Okacha Naama, Chrif Elasri, Brahim Elmostarchid, Ali Akhaddar, Abderrahman Elbouzidi, Gazzaz Miloudi, Adil Belhachmi, Bouchaib Kadiri, Mohamed Boucetta
Department of Neurosurgery, Mohammed V Military Hospital, 282 hay el menzeh, CYM, Rabat, Morocco.
Joint Bone Spine. 2008 Jan;75(1):70-2. doi: 10.1016/j.jbspin.2007.01.044. Epub 2007 Aug 28.
Multiple myeloma is a hematopoetic disorder and multicentric disease, with the most common localisation being the spine. A 47-year-old male presented with progressive paraplegia, superficial and deep sensory disturbance below the level of T4. Spinal magnetic resonance image showed an epidural mass compressing the spinal cord at the level of T4-T6 with intact bone structure. The patient underwent surgical T4-T6 posterior spinal decompression. Microscopic examination and immunohistochemical studies confirmed the diagnosis of multiple myeloma of kappa subtype. Immunoelectrophoresis revealed the presence of immunoglobulin G kappa. The patient was subsequently started on steroids and chemotherapy for myeloma. Extraosseous epidural tumors causing compression myelopathy without evidence of destruction or collapse of vertebral bodies are relatively rare; to our knowledge only four cases have been reported in English literature.

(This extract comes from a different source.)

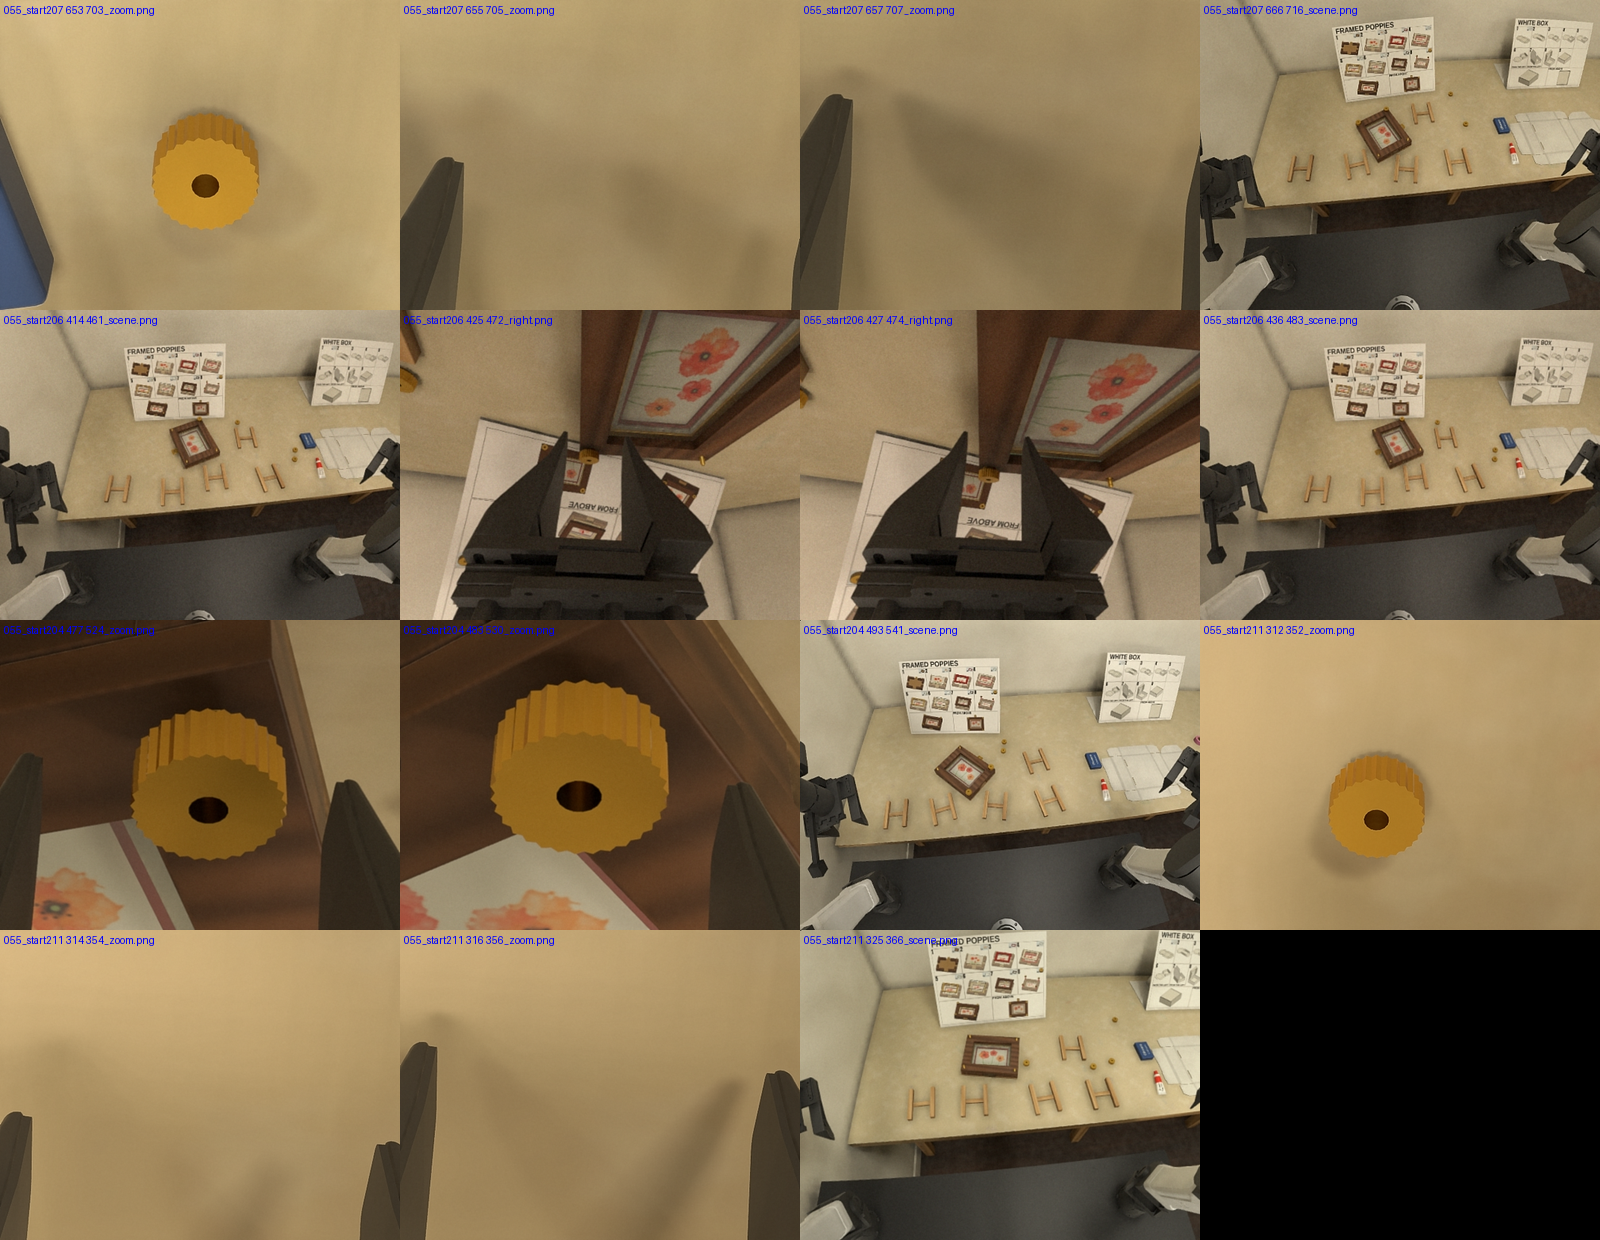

多发性骨髓瘤是一种造血系统疾病和多中心性疾病,最常见的发病部位是脊柱。一名47岁男性患者出现进行性截瘫,T4水平以下有浅感觉和深感觉障碍。脊髓磁共振成像显示在T4 - T6水平有一个硬膜外肿块压迫脊髓,骨质结构完整。该患者接受了T4 - T6后路脊髓减压手术。显微镜检查和免疫组化研究确诊为κ亚型多发性骨髓瘤。免疫电泳显示存在免疫球蛋白G κ。患者随后开始接受针对骨髓瘤的类固醇和化疗。导致压迫性脊髓病而无椎体破坏或塌陷证据的骨外硬膜外肿瘤相对罕见;据我们所知,英文文献中仅报道过4例。